Quand la peine encourue pour trafic de stupéfiants peut aller jusqu’à vingt ans de réclusion criminelle et 7,5 millions d’euros d’amende, celle entraînée par le trafic de cigarette est moindre, bien qu’elle ait été relevée. Elle peut aller jusqu’à dix ans d’emprisonnement, quand les fraudeurs sont punissables d’amendes allant de 2 000 à 500 000 euros.

Peu puni en comparaison de celui des stupéfiants, le trafic de cigarettes est une filière de longue date de la criminalité organisée, contribuant autant à l’enrichissement de la « French Connection » que des mafias italiennes.

Aujourd’hui, le marché illicite est divisé en trois grandes catégories.

D’abord, « les cigarettes de contrefaçon, visant à imiter illégalement des marques vendues en France, poursuit le chercheur.

Ensuite, les cheap whites  ou illicit whites, qui sont des cigarettes issues de marques déposées dans certains pays mais qui ne le sont pas dans le reste de l’Europe. Enfin, celles de contrebande, c’est-à-dire des cigarettes authentiques qui sont achetées dans un pays où la taxation est moindre, qui passent ensuite la frontière en dépassant la limite légale. »

•• Des réseaux mieux organisés

Plus divers, les réseaux actuels sont aussi mieux organisés que ceux d’hier. « Traditionnellement, beaucoup de cigarettes de contrebande venaient du Maghreb et étaient distribuées illégalement pour être revendues sur le territoire français » précise Mathieu Zagrodzki. « Depuis 2019, la contrefaçon s’est en partie déplacée en Europe avec des usines en Pologne, en Ukraine, en Arménie ou en ex-Yougoslavie. De plus en plus de points de fabrications sont également implantés en Belgique et aux Pays-Bas. »

Les usines se rapprochent de la France, quand elles ne sont pas directement implantées sur le territoire. À la mi-septembre, le village de Poincy, en Seine-et-Marne, a été le théâtre d’une opération de la Douane démantelant une usine clandestine de fabrication de cigarettes.
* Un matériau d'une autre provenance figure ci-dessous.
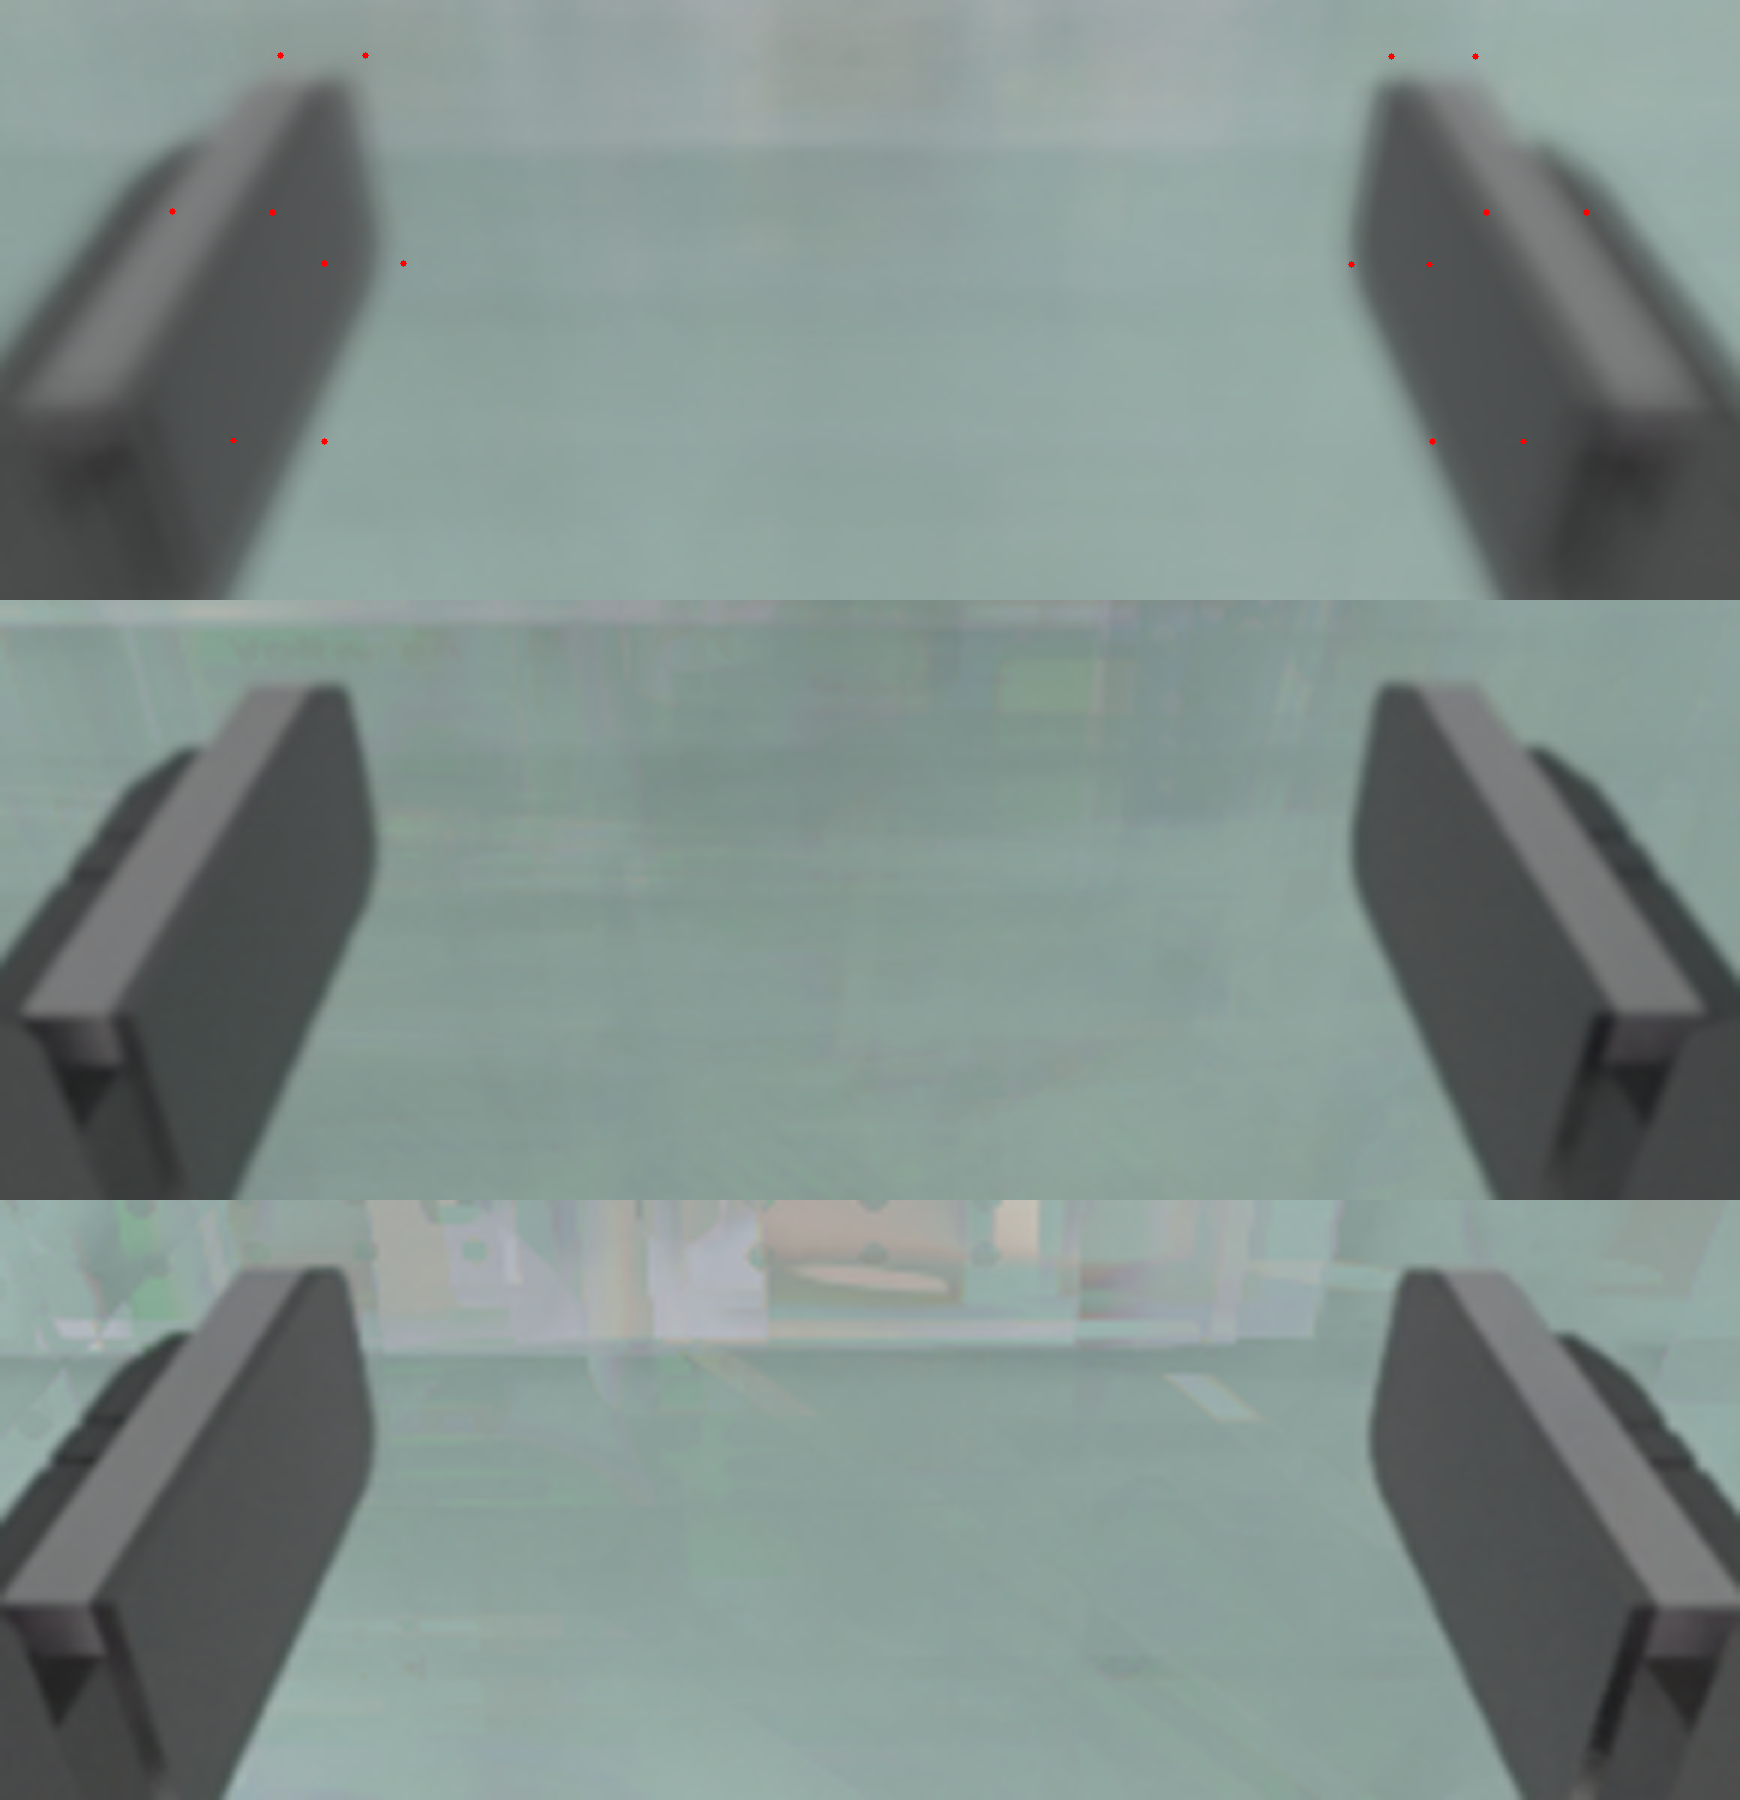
Un grand entrepôt de 400 mètres carrés abritait 28 machines vouées à la mise en place d’une production illégale.

Une part de la consommation française doit donc être liée à un marché parallèle, dont l’estimation reste particulièrement nébuleuse.

Comme le relevait un rapport parlementaire rédigé par les députés Éric Woerth et Zivka Park, les différentes études « conduisent à estimer que son ampleur est comprise entre 15 et 30% des ventes du volume total des ventes ».

Dans le même temps, le cabinet KPMG mène depuis dix ans une estimation financée par les fabricants de tabac, dont le géant du secteur Philip Morris. Selon cette dernière, en 2021, plus d’un tiers (35%) des cigarettes consommées en France ont été acquises en dehors du circuit légal. La méthodologie de ces études est toutefois régulièrement mise en cause, notamment par les associations de consommateurs.

« Il faut aussi prendre en compte le fait que les saisies des Douanes ne concernent pas forcément que le marché français. Certaines des cigarettes saisies sont aussi simplement en transit », nuance François Topart, chargé de plaidoyer auprès du Comité national contre le Tabagisme.

•• 3 milliards de manque à gagner pour l’État

Enjeu de santé publique, la cigarette de contrebande représente également un préjudice financier pour l’État évalué entre 2,5 et 3 milliards d’euros par an, dont 500 millions d’euros de TVA non recouvrée. L’exécutif affiche donc sa volonté de lutter contre ce marché parallèle. Lors du congrès annuel de la Confédération des buralistes, qui s’est tenu les 20 et 21 octobre à Paris, le ministre des Comptes publics Gabriel Attal a expliqué être « déterminé à lutter sans relâche contre les trafics de tabac ».

Selon un plan qui devrait être présenté avec plus de détails début décembre, les services des Douanes seront dotés de « 9 nouveaux scanners mobiles de nouvelle génération », portant leur nombre à « 20 d’ici à la fin 2025 ».

« Deux scanners industriels » devant « améliorer les contrôles des colis postaux et du fret express » s’ajouteront au dispositif. Des « groupes de lutte anti-trafic de tabac dans les grandes agglomérations », similaires à celui déjà mis en place à Lyon, « s’attaqueront aux organisations criminelles et mèneront des opérations coup de poing ». Enfin, la « cellule cyber-douane sera décentralisée et étendue aux services locaux d’enquête ».

L’objectif : mieux traquer les ventes illicites sur les réseaux sociaux, pour que rien ne passe entre les mailles du filet.